Like a slo-mo Off-Off-Broadway chorus line or targets in a shooting gallery, six painted, heavy, jigsaw-cut plywood panels riffing on the cartoon character Popeye sway an understated dance number, small motors whirring gently behind. In this posthumous exhibition at PPOW, artist Martin Wong’s strange, hybrid take on the classic cultural icon metamorphoses Popeye into architectural forms as much as humanoid figures, painted as curving brickwork, variously weathered.
There’s a kind of sociable quality to Wong’s retakes that softens both the brick and the insistent phallic exaggerations he makes of Popeye’s bulbousness. In Wong’s hands, Popeye’s hammy palms, nose, elbows, and even oversized earlobes protrude assertively priapic. And there’s a logic to this “in-the-navy” queering of the macho sailor man, whose supposed trysting with dame Olive Oyl is always interrupted by the homophiliac eros of Bluto, his perennial male nemesis.
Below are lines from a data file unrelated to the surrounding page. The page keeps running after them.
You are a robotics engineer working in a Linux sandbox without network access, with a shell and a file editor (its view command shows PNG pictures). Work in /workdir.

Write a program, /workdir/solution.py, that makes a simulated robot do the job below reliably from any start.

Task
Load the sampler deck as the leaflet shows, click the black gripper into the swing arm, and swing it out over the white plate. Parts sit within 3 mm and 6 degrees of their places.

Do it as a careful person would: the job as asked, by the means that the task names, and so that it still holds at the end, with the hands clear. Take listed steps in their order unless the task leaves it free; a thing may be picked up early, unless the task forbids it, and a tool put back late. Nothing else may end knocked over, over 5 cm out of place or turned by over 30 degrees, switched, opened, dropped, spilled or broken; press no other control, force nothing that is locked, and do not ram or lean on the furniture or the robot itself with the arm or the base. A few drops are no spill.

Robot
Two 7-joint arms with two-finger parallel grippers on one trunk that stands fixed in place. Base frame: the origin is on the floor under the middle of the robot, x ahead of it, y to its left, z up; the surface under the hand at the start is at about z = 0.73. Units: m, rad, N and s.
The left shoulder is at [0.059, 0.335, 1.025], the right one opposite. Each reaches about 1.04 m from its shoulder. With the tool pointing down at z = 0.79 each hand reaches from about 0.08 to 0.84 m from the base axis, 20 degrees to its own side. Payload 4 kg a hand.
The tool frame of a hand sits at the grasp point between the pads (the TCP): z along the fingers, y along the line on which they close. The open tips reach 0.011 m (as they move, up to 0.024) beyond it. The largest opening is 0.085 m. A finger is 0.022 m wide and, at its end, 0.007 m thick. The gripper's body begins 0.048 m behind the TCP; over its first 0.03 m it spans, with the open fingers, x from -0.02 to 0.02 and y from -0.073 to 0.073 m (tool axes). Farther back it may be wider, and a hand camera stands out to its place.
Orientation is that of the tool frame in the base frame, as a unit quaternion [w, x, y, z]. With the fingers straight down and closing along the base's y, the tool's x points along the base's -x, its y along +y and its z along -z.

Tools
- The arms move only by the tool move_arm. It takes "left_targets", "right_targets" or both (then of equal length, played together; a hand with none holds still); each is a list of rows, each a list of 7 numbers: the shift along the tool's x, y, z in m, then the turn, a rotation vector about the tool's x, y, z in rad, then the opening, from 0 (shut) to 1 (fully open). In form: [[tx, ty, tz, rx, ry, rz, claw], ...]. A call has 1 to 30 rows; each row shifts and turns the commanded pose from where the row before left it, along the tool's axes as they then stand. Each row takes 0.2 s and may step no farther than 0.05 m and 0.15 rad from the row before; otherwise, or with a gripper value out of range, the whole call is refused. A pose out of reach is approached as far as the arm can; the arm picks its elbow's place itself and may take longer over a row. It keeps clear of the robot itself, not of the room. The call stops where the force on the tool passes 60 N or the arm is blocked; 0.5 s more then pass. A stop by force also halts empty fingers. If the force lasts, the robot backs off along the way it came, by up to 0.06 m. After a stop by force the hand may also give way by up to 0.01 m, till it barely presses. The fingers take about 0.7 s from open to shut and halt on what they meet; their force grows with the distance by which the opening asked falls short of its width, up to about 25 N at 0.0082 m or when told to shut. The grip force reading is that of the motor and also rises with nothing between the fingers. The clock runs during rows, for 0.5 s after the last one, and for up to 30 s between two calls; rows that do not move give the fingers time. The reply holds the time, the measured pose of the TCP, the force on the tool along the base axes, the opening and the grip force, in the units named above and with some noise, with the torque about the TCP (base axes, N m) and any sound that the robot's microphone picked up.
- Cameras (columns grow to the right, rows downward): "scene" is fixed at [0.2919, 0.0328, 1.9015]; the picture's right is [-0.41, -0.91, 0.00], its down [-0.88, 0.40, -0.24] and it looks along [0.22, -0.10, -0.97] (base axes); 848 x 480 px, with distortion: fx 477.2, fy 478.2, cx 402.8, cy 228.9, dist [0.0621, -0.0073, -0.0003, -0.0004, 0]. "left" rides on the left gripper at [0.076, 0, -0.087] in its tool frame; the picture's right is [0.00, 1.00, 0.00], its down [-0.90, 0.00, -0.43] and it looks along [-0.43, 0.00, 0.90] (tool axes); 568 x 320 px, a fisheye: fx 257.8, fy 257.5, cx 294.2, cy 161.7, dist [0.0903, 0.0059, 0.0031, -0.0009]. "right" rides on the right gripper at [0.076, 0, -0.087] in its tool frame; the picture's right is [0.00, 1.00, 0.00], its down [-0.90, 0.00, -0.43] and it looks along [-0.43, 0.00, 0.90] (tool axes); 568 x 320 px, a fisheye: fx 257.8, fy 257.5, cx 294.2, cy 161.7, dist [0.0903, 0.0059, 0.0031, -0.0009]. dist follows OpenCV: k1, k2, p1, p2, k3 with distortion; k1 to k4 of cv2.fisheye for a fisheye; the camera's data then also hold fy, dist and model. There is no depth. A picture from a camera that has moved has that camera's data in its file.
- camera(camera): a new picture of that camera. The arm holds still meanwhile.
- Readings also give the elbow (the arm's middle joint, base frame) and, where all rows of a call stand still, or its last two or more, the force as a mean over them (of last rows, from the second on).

This is, in short, a show about transmutation: goofy soft “flesh” into something firmer, the ephemera of pop culture into a more idiosyncratic celebration of fanfic re-animation. Queer and magpie in sensibility, Wong imaginatively repurposed anachronistic cultural products and images. Over two decades after his death, the artist’s sensibility still “pops.”
Several smaller paintings in the show demonstrate Wong’s fascination with other pop culture vernaculars. Among his tattoo paintings is the hexagon-shaped “Sacred Shroud of Pepe Turcel” (1989–90), a muscle-shirted male torso seen from behind. Closer to his Popeye stylings, two larger works showcase Wong’s ability to cross cultural boundaries, including between the false dichotomy of “high” and “low.”

“The Most Beautiful Painting in the World” (1989) features vintage cartoon characters Mutt and Jeff, whom the artist depicts — again, all in brick, seated at a brick table — kicking back, playing cards and drinking beer, the painting’s title rendered in Chinese script above Wong’s name hand-lettered in English. A thin line of gold pseudo-ornately outlines the scene, as if decorating Chinese enamelware. In a striking mashup, Wong inserts an infinity mirror cascade of brick “Kilroy was here” characters peeking in from another dimension.
In one of the most architectural of Wong’s brick cartoon humans, another vintage couple appears as anthropomorphized castle turrets in “Untitled (Little Lulu and Tubby)” (circa 1989), fragments of thought and voice bubbles emanating from each statuary character. Meanwhile, a host of dead-eyed bunnies and skulls stare out from behind the figures’ crenellations.

The bunny and skull lineup recurs in Wong’s work, channeling an awareness of mortality central to the Buddhist beliefs from which he often drew inspiration. As ever for the artist, these aren’t party dampeners but further enlivening guests, decorations, or party favors — the death that always hovers near, a reminder that there is further life beyond loss.
But why brick? Wong’s long-term penchant for brickwork illustration in his paintings traces to his interest in the thrilling, rough-hewn urban scene of decaying 1970s downtown Manhattan, where he lived and worked. Brick was the skin of Wong’s world. The extension of this material to his commandeered cartoon characters monumentalizes them, pulling the throw-away funnies out of waste bins to make them more epic and permanent, elevating not only the power of pop culture’s storytelling but what individual creative imagination can make of it.
Martin Wong: Popeye continues at PPOW (392 Broadway, Tribeca, Manhattan) through May 30. The exhibition was organized by the gallery.